Refine.ink: AI-Powered Referee Reports for Academic Papers
- Author/Source: Benjamin Golub (Northwestern University, co-founder of Refine.ink) and Markus Brunnermeier (Princeton University), Markus' Academy, Episode 154, December 23, 2025
- Original: https://www.youtube.com/watch?v=SAXElKwksM8
Key Ideas¶
- Refine.ink automates deep technical referee reports for academic papers, going far beyond what generalist LLMs like ChatGPT Pro can do in a single session.
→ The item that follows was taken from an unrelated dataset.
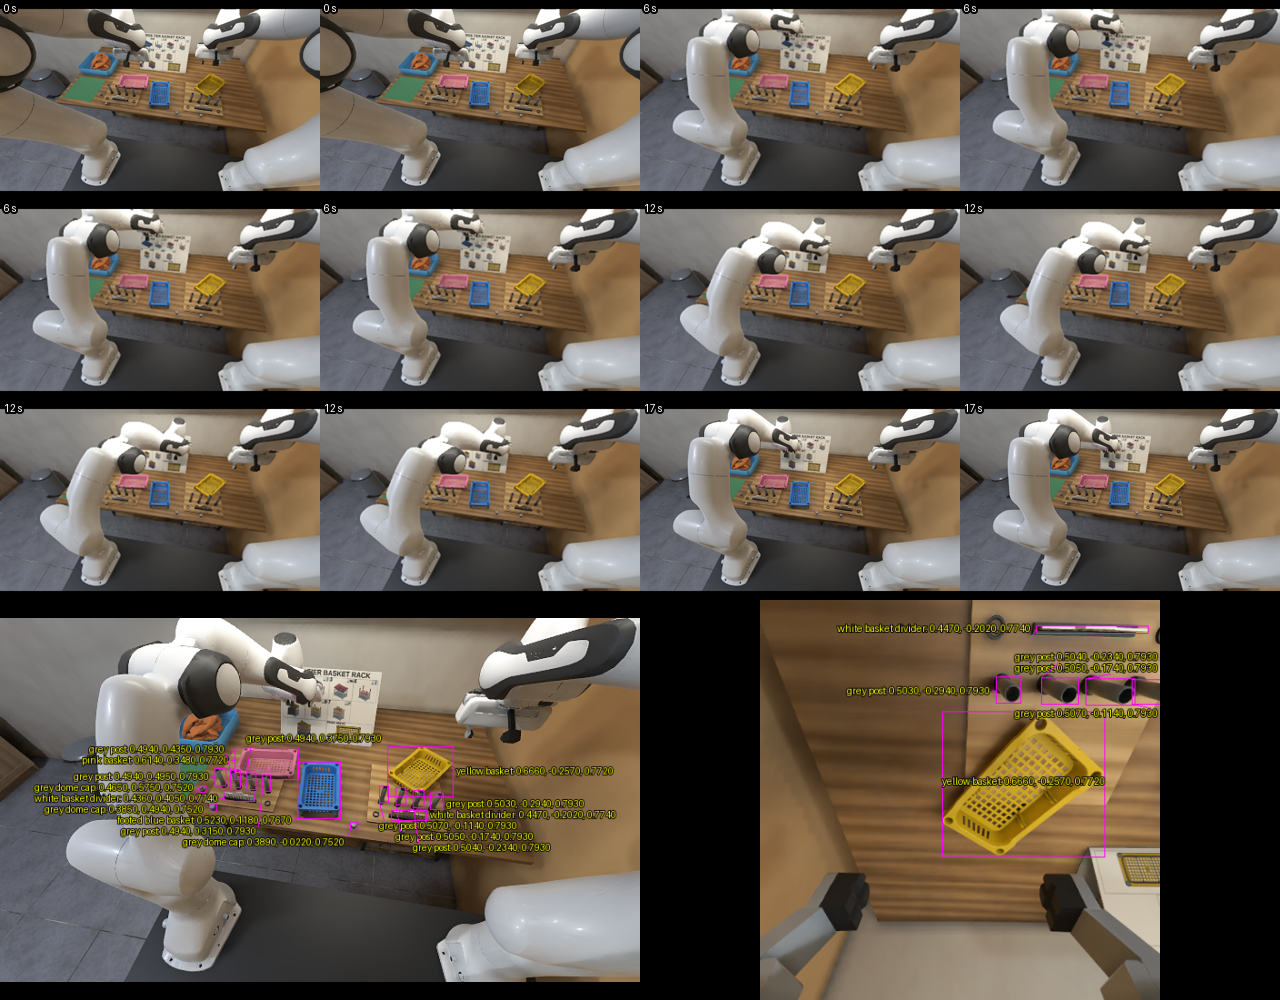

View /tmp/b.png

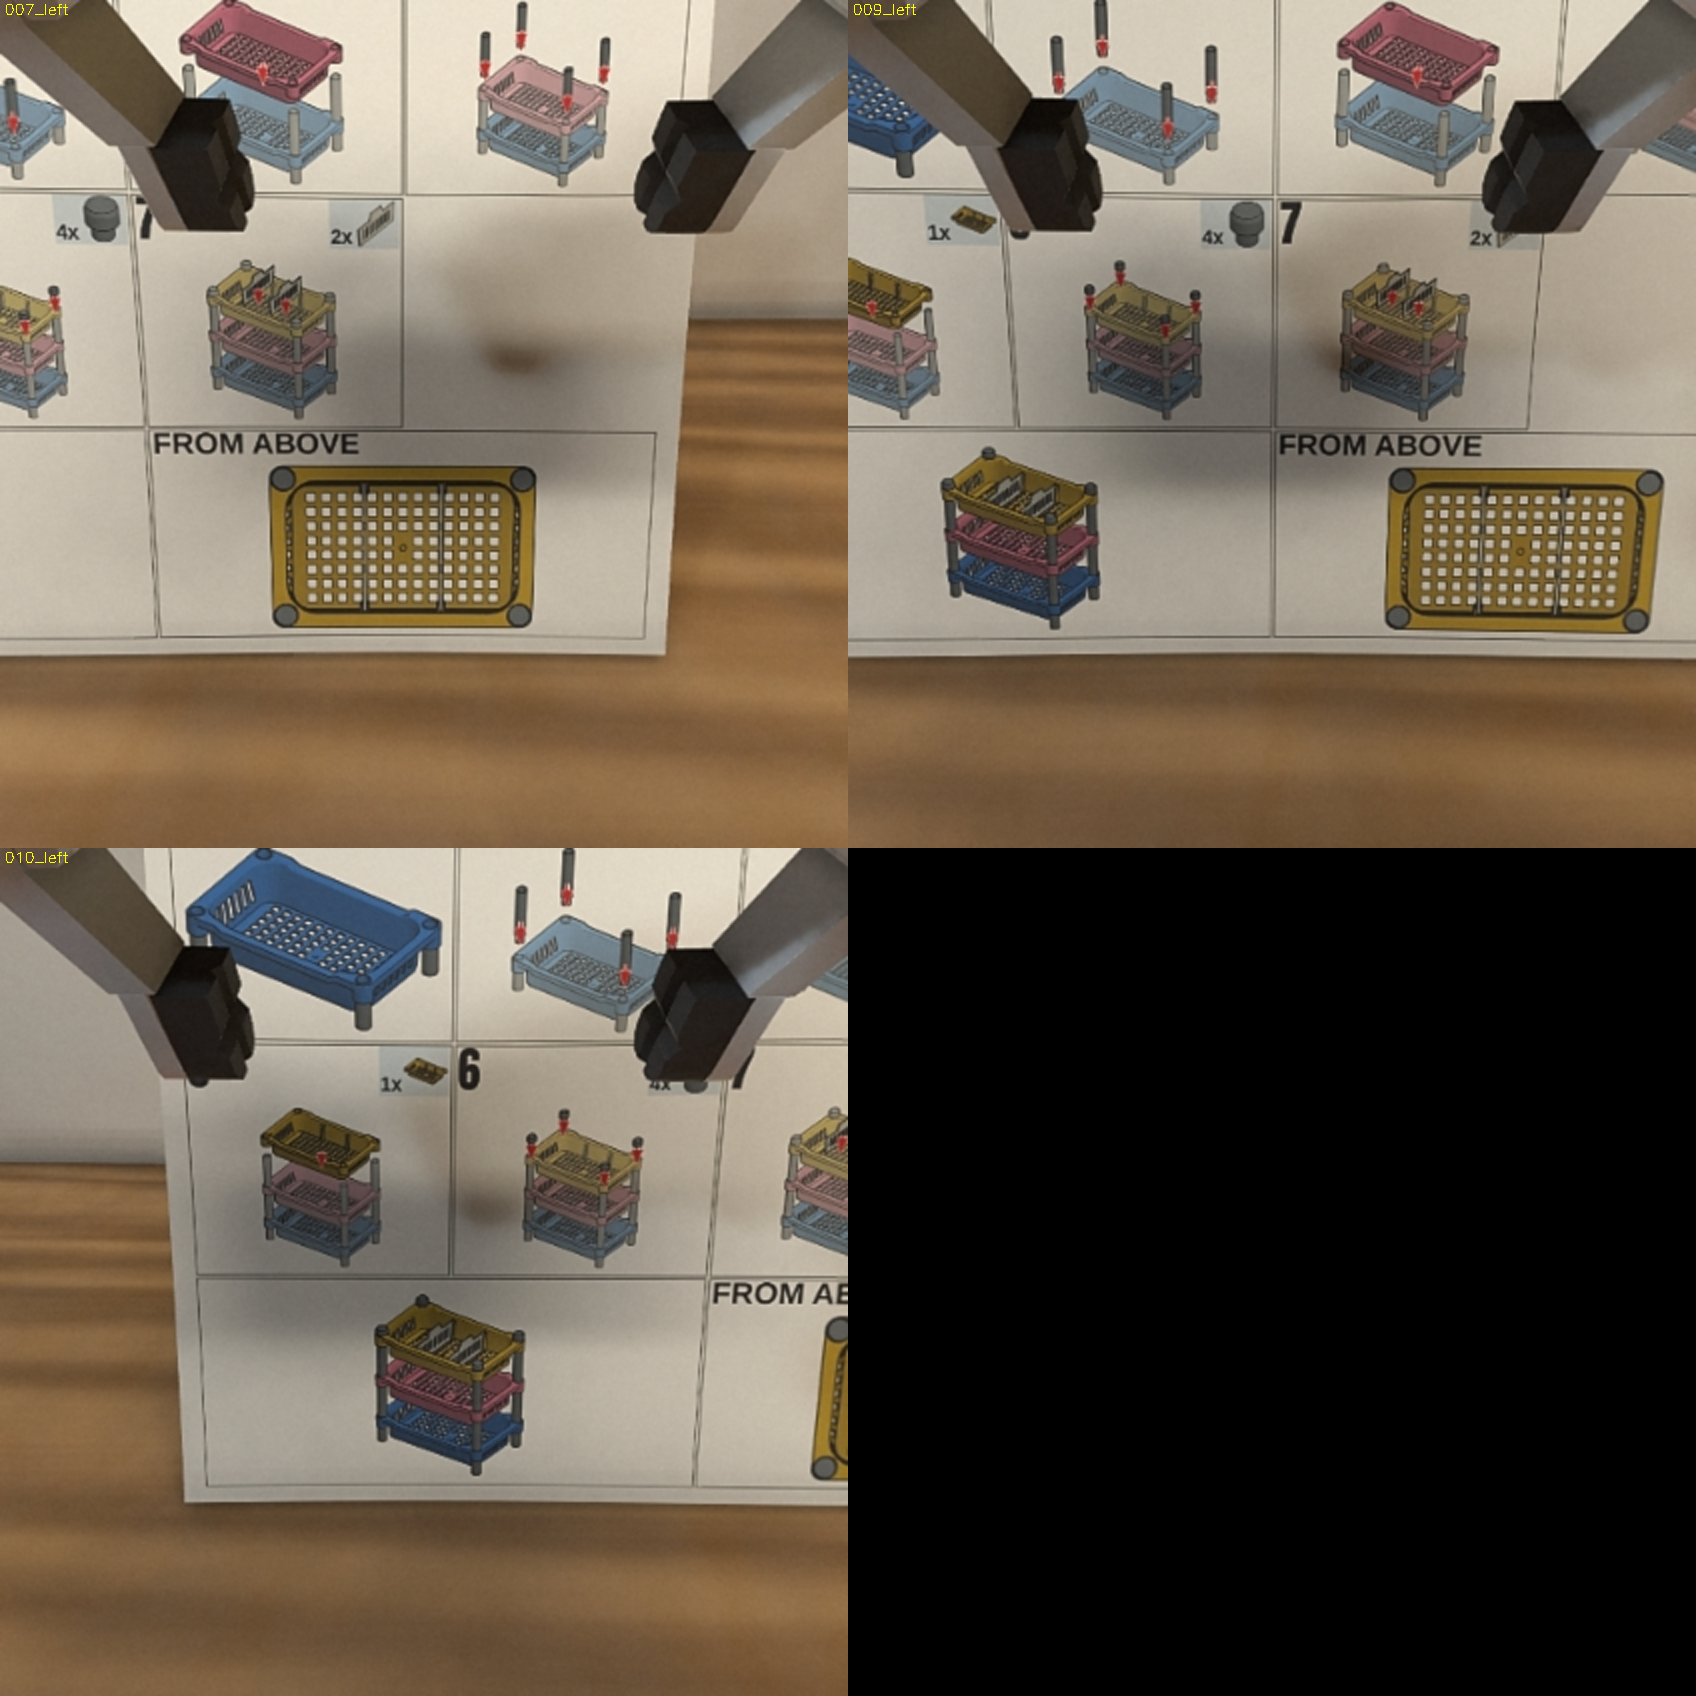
- The tool excels at detecting cross-paper inconsistencies (e.g., a definition on page 3 used incompatibly in an appendix on page 42) and subtle mathematical errors (sign errors, non-sequiturs in proofs).
- Accelerated research with AI makes quality control more important, not less -- researchers spend less time with pencil-and-paper deep thinking, so automated verification fills a critical gap.
- Theory papers get the strongest results; empirical papers also benefit (checking standard errors, IV explanations) but performance is limited by imperfect parsing of tables and charts.
- For empirical papers, uploading the TeX source with tables in text-readable form works better than PDF.
- Privacy guarantee: Refine.ink contractually ensures that uploaded papers are never shared, used for training, or accessed by third parties -- addressing concerns raised by journal editors about AI tool usage.
- Several journals are piloting Refine.ink as a complement to the review process. Editors are generally open to its use.
- Testimonials from economists (Omar, Drew Fudenberg) highlight that Refine catches subtle issues that would take a human expert many hours to find, even with ChatGPT Pro.
Summary¶
In this segment of his Markus' Academy presentation, Benjamin Golub introduces Refine.ink, a specialized AI tool he co-founded that generates deep technical referee reports for academic papers. The core motivation is that AI-accelerated research increases the need for quality control: when researchers work faster with AI assistance, they may lack the deep contextual understanding that comes from slow, careful manual work, making automated verification more valuable. Refine.ink addresses this by taking a paper and producing a thorough technical review that checks logical consistency, mathematical correctness, and cross-references across the entire document.
Golub demonstrates the tool on one of his own theory papers, showing how it catches both obvious errors (sign mistakes) and substantive logical gaps (assertions that do not follow from stated conditions). He emphasizes that Refine.ink consistently outperforms frontier generalist models like ChatGPT Pro because it employs specialized scaffolding -- multi-step pipelines that invest far more "attention" on each paper than a single chatbot session could. The tool works best on reasoning-heavy papers (theory, applied math, physics) but also provides value for empirical work by checking standard error clustering, instrumental variable explanations, and internal consistency. The main limitation for empirical papers is imperfect parsing of tables and figures from PDFs.
On ethics and practical usage, Golub notes that Refine.ink's ironclad privacy guarantees address concerns about uploading unpublished research to AI tools. He recommends using Refine.ink before submission, when correctness matters most, and reports that multiple journals are piloting it as a complement to human peer review. The free preview offers 10 comments per paper to let researchers evaluate the tool on their own work.
Relevance to Economics Research¶
Refine.ink directly addresses a pain point in the economics publication process: ensuring that papers are logically consistent and technically correct before submission and during review. For theory-oriented researchers, it serves as an automated proof-checker that catches subtle errors across long appendices. For empirical researchers, it offers a consistency check on methodology descriptions and statistical specifications. As AI accelerates the pace of research production, tools like Refine.ink may become essential infrastructure for maintaining quality standards in the profession.